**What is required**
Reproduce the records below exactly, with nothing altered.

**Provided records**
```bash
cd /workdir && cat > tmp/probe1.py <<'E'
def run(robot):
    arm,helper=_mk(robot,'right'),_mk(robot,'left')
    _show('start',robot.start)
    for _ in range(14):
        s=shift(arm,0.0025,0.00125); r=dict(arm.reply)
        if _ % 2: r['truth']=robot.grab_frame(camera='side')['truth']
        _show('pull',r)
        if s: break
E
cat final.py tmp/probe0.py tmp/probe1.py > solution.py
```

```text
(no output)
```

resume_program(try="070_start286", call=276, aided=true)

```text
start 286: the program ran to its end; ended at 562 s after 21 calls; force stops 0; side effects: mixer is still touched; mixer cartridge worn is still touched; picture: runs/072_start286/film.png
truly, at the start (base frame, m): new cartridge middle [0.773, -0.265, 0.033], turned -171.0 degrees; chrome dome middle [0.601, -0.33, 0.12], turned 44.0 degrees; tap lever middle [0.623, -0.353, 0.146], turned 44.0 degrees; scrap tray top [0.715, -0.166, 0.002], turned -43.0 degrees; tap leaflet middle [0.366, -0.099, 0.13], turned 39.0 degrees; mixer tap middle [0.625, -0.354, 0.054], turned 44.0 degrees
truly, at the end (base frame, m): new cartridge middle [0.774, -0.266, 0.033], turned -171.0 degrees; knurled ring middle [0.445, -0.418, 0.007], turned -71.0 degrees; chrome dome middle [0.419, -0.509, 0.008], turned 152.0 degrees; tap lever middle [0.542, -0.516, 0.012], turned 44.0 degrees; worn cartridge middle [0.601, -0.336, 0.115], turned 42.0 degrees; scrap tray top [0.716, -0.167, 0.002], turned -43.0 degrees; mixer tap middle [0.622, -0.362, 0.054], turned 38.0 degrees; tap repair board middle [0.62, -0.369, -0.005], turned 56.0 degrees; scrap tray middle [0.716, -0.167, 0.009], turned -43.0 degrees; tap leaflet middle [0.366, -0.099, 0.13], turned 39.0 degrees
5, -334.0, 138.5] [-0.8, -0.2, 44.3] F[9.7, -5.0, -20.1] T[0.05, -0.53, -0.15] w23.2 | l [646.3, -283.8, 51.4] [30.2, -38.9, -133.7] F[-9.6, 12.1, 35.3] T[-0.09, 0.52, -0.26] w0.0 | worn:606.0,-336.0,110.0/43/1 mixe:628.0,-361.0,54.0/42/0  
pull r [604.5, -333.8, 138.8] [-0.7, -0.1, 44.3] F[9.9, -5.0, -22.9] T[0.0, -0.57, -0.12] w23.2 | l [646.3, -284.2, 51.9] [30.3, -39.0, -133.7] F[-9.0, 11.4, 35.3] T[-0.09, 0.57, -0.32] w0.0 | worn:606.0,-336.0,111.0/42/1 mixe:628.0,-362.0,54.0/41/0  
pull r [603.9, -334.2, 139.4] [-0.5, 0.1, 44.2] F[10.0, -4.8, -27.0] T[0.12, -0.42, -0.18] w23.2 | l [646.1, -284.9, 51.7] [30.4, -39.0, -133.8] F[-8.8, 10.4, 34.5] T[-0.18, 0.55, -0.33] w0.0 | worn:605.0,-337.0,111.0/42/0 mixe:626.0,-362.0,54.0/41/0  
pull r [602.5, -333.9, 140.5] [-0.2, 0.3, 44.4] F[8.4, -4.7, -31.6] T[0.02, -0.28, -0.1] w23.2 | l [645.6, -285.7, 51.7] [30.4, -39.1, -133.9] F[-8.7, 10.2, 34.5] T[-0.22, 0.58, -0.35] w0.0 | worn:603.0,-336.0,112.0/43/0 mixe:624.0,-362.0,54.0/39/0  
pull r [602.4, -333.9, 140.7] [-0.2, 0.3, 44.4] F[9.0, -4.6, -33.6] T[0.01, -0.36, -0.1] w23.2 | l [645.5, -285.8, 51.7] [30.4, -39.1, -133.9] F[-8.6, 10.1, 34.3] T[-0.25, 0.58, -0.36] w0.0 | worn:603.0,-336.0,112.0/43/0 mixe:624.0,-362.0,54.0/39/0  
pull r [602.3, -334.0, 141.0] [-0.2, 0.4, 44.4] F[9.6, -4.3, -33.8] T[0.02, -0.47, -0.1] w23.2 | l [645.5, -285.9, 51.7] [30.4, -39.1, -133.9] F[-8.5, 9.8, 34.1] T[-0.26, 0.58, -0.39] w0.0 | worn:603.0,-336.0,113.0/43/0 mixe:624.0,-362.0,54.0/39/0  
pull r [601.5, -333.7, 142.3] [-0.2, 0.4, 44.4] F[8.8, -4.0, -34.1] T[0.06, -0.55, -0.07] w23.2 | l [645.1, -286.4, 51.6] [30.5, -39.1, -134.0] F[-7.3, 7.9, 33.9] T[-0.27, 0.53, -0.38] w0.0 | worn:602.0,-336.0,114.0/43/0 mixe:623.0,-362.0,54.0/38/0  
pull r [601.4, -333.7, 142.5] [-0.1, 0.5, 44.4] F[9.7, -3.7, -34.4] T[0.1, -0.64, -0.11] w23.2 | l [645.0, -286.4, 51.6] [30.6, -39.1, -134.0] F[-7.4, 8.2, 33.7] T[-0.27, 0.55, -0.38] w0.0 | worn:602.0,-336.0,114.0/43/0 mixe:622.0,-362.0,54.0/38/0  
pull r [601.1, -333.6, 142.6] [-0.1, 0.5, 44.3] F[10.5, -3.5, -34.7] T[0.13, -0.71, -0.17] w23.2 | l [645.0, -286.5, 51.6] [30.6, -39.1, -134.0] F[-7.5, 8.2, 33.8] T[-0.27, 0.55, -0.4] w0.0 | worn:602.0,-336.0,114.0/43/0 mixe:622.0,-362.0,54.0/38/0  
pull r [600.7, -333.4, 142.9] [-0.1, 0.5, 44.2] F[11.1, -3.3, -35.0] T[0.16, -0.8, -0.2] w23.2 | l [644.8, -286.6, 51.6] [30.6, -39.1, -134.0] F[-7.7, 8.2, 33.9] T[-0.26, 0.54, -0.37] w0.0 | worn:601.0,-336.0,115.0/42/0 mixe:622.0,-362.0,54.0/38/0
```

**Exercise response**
```bash
cd /workdir && cat > tmp/probe1.py <<'E'
def run(robot):
    arm,helper=_mk(robot,'right'),_mk(robot,'left')
    _show('start',robot.start)
    for _ in range(14):
        s=shift(arm,0.0025,0.00125); r=dict(arm.reply)
        if _ % 2: r['truth']=robot.grab_frame(camera='side')['truth']
        _show('pull',r)
        if s: break
E
cat final.py tmp/probe0.py tmp/probe1.py > solution.py
```

```text
(no output)
```

resume_program(try="070_start286", call=276, aided=true)

```text
start 286: the program ran to its end; ended at 562 s after 21 calls; force stops 0; side effects: mixer is still touched; mixer cartridge worn is still touched; picture: runs/072_start286/film.png
truly, at the start (base frame, m): new cartridge middle [0.773, -0.265, 0.033], turned -171.0 degrees; chrome dome middle [0.601, -0.33, 0.12], turned 44.0 degrees; tap lever middle [0.623, -0.353, 0.146], turned 44.0 degrees; scrap tray top [0.715, -0.166, 0.002], turned -43.0 degrees; tap leaflet middle [0.366, -0.099, 0.13], turned 39.0 degrees; mixer tap middle [0.625, -0.354, 0.054], turned 44.0 degrees
truly, at the end (base frame, m): new cartridge middle [0.774, -0.266, 0.033], turned -171.0 degrees; knurled ring middle [0.445, -0.418, 0.007], turned -71.0 degrees; chrome dome middle [0.419, -0.509, 0.008], turned 152.0 degrees; tap lever middle [0.542, -0.516, 0.012], turned 44.0 degrees; worn cartridge middle [0.601, -0.336, 0.115], turned 42.0 degrees; scrap tray top [0.716, -0.167, 0.002], turned -43.0 degrees; mixer tap middle [0.622, -0.362, 0.054], turned 38.0 degrees; tap repair board middle [0.62, -0.369, -0.005], turned 56.0 degrees; scrap tray middle [0.716, -0.167, 0.009], turned -43.0 degrees; tap leaflet middle [0.366, -0.099, 0.13], turned 39.0 degrees
5, -334.0, 138.5] [-0.8, -0.2, 44.3] F[9.7, -5.0, -20.1] T[0.05, -0.53, -0.15] w23.2 | l [646.3, -283.8, 51.4] [30.2, -38.9, -133.7] F[-9.6, 12.1, 35.3] T[-0.09, 0.52, -0.26] w0.0 | worn:606.0,-336.0,110.0/43/1 mixe:628.0,-361.0,54.0/42/0  
pull r [604.5, -333.8, 138.8] [-0.7, -0.1, 44.3] F[9.9, -5.0, -22.9] T[0.0, -0.57, -0.12] w23.2 | l [646.3, -284.2, 51.9] [30.3, -39.0, -133.7] F[-9.0, 11.4, 35.3] T[-0.09, 0.57, -0.32] w0.0 | worn:606.0,-336.0,111.0/42/1 mixe:628.0,-362.0,54.0/41/0  
pull r [603.9, -334.2, 139.4] [-0.5, 0.1, 44.2] F[10.0, -4.8, -27.0] T[0.12, -0.42, -0.18] w23.2 | l [646.1, -284.9, 51.7] [30.4, -39.0, -133.8] F[-8.8, 10.4, 34.5] T[-0.18, 0.55, -0.33] w0.0 | worn:605.0,-337.0,111.0/42/0 mixe:626.0,-362.0,54.0/41/0  
pull r [602.5, -333.9, 140.5] [-0.2, 0.3, 44.4] F[8.4, -4.7, -31.6] T[0.02, -0.28, -0.1] w23.2 | l [645.6, -285.7, 51.7] [30.4, -39.1, -133.9] F[-8.7, 10.2, 34.5] T[-0.22, 0.58, -0.35] w0.0 | worn:603.0,-336.0,112.0/43/0 mixe:624.0,-362.0,54.0/39/0  
pull r [602.4, -333.9, 140.7] [-0.2, 0.3, 44.4] F[9.0, -4.6, -33.6] T[0.01, -0.36, -0.1] w23.2 | l [645.5, -285.8, 51.7] [30.4, -39.1, -133.9] F[-8.6, 10.1, 34.3] T[-0.25, 0.58, -0.36] w0.0 | worn:603.0,-336.0,112.0/43/0 mixe:624.0,-362.0,54.0/39/0  
pull r [602.3, -334.0, 141.0] [-0.2, 0.4, 44.4] F[9.6, -4.3, -33.8] T[0.02, -0.47, -0.1] w23.2 | l [645.5, -285.9, 51.7] [30.4, -39.1, -133.9] F[-8.5, 9.8, 34.1] T[-0.26, 0.58, -0.39] w0.0 | worn:603.0,-336.0,113.0/43/0 mixe:624.0,-362.0,54.0/39/0  
pull r [601.5, -333.7, 142.3] [-0.2, 0.4, 44.4] F[8.8, -4.0, -34.1] T[0.06, -0.55, -0.07] w23.2 | l [645.1, -286.4, 51.6] [30.5, -39.1, -134.0] F[-7.3, 7.9, 33.9] T[-0.27, 0.53, -0.38] w0.0 | worn:602.0,-336.0,114.0/43/0 mixe:623.0,-362.0,54.0/38/0  
pull r [601.4, -333.7, 142.5] [-0.1, 0.5, 44.4] F[9.7, -3.7, -34.4] T[0.1, -0.64, -0.11] w23.2 | l [645.0, -286.4, 51.6] [30.6, -39.1, -134.0] F[-7.4, 8.2, 33.7] T[-0.27, 0.55, -0.38] w0.0 | worn:602.0,-336.0,114.0/43/0 mixe:622.0,-362.0,54.0/38/0  
pull r [601.1, -333.6, 142.6] [-0.1, 0.5, 44.3] F[10.5, -3.5, -34.7] T[0.13, -0.71, -0.17] w23.2 | l [645.0, -286.5, 51.6] [30.6, -39.1, -134.0] F[-7.5, 8.2, 33.8] T[-0.27, 0.55, -0.4] w0.0 | worn:602.0,-336.0,114.0/43/0 mixe:622.0,-362.0,54.0/38/0  
pull r [600.7, -333.4, 142.9] [-0.1, 0.5, 44.2] F[11.1, -3.3, -35.0] T[0.16, -0.8, -0.2] w23.2 | l [644.8, -286.6, 51.6] [30.6, -39.1, -134.0] F[-7.7, 8.2, 33.9] T[-0.26, 0.54, -0.37] w0.0 | worn:601.0,-336.0,115.0/42/0 mixe:622.0,-362.0,54.0/38/0
```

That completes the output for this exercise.